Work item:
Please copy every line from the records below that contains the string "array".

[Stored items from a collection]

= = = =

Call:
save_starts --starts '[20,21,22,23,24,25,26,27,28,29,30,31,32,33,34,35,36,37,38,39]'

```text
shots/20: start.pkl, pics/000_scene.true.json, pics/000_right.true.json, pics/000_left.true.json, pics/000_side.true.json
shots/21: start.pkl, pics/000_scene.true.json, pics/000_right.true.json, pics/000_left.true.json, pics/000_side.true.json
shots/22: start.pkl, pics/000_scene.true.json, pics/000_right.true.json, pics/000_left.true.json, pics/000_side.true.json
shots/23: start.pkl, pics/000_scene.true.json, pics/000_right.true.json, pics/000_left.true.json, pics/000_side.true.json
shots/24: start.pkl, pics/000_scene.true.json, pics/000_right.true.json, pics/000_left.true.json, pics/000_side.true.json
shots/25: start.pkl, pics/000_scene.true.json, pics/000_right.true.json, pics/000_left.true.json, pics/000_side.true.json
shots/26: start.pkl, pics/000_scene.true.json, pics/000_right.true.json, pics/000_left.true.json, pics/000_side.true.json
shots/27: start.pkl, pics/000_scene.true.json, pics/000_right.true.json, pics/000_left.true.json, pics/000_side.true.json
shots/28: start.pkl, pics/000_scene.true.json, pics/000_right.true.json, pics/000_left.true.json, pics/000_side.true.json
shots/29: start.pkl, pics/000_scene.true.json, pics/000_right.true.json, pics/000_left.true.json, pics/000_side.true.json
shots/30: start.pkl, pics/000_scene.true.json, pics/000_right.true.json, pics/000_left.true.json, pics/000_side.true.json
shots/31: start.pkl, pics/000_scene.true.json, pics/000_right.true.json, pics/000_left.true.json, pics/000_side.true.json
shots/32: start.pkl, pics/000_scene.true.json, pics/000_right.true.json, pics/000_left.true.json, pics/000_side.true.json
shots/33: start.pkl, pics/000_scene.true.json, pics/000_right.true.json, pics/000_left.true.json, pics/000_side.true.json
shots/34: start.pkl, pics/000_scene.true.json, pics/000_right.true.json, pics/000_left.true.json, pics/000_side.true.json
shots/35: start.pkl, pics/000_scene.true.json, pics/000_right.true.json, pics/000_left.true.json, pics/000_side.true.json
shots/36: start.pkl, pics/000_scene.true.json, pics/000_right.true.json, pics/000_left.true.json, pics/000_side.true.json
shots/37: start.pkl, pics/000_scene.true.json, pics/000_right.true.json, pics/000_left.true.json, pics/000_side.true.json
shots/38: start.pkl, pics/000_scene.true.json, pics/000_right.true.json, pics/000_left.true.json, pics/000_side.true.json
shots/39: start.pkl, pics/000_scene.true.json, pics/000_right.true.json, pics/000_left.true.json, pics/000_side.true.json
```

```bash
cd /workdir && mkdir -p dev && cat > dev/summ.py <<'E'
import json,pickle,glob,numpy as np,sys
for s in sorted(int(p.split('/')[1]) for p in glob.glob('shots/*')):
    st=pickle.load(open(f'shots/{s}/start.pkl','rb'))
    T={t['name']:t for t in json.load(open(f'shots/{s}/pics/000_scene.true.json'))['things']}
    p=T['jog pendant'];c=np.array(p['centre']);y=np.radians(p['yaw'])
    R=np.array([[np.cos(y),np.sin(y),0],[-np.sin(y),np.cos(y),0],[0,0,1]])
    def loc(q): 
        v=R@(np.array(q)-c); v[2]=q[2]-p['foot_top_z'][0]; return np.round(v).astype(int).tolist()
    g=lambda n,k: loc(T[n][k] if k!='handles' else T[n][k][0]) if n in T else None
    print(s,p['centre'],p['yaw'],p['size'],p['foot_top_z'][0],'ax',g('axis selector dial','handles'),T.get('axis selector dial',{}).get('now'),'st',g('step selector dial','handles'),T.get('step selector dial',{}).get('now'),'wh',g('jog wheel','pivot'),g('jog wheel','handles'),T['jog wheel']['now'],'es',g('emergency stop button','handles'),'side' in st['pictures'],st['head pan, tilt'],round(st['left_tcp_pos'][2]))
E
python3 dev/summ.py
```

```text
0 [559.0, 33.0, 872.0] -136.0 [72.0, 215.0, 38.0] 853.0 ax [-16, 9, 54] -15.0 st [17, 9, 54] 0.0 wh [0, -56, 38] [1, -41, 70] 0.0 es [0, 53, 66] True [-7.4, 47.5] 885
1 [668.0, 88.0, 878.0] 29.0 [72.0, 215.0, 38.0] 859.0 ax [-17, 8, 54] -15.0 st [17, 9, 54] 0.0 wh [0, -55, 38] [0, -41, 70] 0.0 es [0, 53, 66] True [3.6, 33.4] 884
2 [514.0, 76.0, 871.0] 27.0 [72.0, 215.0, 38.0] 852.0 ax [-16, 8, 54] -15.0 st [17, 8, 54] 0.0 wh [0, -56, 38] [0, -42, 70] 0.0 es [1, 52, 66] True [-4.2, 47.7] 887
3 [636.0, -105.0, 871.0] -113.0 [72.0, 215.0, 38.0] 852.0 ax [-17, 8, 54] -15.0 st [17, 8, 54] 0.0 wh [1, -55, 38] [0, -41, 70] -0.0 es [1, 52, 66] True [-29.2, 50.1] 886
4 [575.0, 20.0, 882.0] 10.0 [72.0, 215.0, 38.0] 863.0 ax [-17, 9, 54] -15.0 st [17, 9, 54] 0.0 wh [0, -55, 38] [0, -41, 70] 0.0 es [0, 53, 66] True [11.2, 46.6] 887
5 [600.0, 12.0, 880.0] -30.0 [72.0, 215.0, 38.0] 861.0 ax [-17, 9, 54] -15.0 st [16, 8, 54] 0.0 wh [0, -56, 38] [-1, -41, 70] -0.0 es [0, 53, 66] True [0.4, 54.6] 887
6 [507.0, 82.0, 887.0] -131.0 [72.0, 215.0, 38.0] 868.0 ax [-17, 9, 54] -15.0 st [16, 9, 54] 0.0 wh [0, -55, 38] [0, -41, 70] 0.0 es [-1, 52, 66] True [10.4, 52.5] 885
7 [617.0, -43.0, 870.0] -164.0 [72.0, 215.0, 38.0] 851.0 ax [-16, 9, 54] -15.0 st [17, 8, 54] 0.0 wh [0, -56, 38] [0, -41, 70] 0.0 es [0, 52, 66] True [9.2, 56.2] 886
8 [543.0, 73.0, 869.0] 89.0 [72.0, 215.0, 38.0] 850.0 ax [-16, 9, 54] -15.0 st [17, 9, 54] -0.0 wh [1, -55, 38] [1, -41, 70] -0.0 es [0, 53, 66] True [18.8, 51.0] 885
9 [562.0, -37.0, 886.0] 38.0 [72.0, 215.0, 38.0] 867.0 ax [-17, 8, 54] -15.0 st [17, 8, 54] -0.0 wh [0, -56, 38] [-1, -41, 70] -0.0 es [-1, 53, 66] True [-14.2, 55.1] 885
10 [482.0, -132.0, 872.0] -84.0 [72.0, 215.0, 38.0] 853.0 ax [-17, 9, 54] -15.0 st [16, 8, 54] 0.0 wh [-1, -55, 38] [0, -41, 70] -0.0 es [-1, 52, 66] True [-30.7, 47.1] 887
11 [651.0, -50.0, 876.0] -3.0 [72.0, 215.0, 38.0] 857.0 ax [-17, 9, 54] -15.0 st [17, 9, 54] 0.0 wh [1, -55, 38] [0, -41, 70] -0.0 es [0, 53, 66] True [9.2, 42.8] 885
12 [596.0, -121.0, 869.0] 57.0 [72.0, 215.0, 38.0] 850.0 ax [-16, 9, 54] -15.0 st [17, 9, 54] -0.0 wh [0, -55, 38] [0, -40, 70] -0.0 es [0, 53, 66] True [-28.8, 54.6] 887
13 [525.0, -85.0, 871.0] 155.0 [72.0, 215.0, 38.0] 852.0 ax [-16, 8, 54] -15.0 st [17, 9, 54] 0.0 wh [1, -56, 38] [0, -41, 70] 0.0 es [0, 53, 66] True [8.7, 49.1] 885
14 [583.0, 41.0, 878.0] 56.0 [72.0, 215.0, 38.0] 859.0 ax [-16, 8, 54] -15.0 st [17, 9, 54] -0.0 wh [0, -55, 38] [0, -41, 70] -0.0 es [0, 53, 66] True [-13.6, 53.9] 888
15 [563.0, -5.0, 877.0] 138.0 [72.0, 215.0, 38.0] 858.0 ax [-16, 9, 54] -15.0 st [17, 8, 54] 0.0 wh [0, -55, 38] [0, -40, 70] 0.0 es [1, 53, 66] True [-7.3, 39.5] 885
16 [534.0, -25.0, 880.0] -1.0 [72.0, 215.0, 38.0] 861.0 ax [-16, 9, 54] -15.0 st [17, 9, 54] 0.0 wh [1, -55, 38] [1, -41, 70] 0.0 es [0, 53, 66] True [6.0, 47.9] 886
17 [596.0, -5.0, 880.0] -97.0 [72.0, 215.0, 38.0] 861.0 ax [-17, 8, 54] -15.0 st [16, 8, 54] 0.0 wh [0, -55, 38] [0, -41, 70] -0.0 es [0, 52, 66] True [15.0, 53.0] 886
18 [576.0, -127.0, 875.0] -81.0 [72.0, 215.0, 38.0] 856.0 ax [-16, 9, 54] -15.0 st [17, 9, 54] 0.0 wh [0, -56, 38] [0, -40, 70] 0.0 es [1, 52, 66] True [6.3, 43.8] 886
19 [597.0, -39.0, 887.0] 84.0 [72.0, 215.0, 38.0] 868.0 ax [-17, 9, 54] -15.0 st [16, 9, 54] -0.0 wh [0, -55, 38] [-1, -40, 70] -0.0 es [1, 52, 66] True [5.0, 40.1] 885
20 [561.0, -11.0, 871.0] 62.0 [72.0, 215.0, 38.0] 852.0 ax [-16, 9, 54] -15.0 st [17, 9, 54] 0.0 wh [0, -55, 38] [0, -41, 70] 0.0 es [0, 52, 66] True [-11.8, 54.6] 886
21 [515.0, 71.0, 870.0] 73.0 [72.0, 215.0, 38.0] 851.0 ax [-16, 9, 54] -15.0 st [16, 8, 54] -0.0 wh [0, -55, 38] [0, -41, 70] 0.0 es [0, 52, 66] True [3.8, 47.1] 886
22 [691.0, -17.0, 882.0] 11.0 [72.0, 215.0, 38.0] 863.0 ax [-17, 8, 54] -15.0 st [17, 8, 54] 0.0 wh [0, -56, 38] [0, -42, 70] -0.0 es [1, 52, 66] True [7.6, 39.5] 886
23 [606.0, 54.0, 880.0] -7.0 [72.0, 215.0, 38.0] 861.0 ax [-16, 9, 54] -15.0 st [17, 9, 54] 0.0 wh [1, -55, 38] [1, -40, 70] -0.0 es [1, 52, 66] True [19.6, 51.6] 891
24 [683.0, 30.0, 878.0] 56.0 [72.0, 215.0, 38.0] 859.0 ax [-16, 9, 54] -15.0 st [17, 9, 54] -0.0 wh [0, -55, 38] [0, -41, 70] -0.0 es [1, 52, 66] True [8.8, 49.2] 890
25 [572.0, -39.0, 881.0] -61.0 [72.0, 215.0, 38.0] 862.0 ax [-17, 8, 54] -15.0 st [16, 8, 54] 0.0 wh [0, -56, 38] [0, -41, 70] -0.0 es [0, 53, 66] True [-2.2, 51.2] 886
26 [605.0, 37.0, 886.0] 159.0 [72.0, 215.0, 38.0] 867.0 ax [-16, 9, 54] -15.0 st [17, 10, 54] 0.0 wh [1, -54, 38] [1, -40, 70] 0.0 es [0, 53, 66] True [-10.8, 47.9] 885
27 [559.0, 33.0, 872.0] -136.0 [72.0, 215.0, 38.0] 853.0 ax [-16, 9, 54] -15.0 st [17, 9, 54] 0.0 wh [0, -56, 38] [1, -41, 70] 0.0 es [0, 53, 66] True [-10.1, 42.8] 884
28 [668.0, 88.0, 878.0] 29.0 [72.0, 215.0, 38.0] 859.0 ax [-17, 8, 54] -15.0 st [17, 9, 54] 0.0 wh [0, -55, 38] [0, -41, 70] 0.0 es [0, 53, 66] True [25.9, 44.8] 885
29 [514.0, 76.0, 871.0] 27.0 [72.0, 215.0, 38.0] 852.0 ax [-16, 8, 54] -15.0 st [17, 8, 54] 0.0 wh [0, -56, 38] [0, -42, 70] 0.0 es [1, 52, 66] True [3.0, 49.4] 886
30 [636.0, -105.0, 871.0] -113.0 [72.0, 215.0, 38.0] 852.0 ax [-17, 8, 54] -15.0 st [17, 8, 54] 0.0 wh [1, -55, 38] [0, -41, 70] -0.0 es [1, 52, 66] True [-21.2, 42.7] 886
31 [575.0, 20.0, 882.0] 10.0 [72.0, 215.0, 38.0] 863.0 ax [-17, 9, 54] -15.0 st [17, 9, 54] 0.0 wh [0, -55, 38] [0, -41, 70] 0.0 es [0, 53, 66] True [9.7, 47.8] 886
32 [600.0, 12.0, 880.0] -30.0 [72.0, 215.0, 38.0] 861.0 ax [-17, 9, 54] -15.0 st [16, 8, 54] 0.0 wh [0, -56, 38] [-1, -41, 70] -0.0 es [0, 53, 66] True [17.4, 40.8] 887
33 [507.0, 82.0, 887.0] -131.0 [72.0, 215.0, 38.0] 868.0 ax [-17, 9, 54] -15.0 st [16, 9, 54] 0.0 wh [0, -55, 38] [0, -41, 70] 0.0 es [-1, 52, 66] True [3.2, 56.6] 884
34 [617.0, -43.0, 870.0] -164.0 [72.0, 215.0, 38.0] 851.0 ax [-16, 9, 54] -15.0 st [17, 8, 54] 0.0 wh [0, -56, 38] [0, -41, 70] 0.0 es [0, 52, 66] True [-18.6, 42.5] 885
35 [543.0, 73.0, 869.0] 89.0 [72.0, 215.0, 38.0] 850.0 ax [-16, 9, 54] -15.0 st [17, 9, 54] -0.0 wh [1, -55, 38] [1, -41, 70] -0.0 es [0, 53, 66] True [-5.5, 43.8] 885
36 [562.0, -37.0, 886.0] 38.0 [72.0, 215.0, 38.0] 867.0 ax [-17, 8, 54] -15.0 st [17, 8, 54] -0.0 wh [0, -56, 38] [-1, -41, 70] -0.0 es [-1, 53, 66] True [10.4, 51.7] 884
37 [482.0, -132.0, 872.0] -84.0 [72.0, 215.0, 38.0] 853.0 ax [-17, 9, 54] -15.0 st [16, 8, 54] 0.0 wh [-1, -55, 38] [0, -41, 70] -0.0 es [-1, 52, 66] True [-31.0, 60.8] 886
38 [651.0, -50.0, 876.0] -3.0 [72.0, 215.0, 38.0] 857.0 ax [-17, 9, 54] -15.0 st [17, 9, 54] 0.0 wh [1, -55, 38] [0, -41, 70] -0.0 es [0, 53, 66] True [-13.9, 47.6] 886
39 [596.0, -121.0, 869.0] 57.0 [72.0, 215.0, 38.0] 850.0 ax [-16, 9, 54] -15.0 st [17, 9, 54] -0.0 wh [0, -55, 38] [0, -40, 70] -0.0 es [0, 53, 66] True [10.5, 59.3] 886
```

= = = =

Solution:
    p=T['jog pendant'];c=np.array(p['centre']);y=np.radians(p['yaw'])
    R=np.array([[np.cos(y),np.sin(y),0],[-np.sin(y),np.cos(y),0],[0,0,1]])
        v=R@(np.array(q)-c); v[2]=q[2]-p['foot_top_z'][0]; return np.round(v).astype(int).tolist()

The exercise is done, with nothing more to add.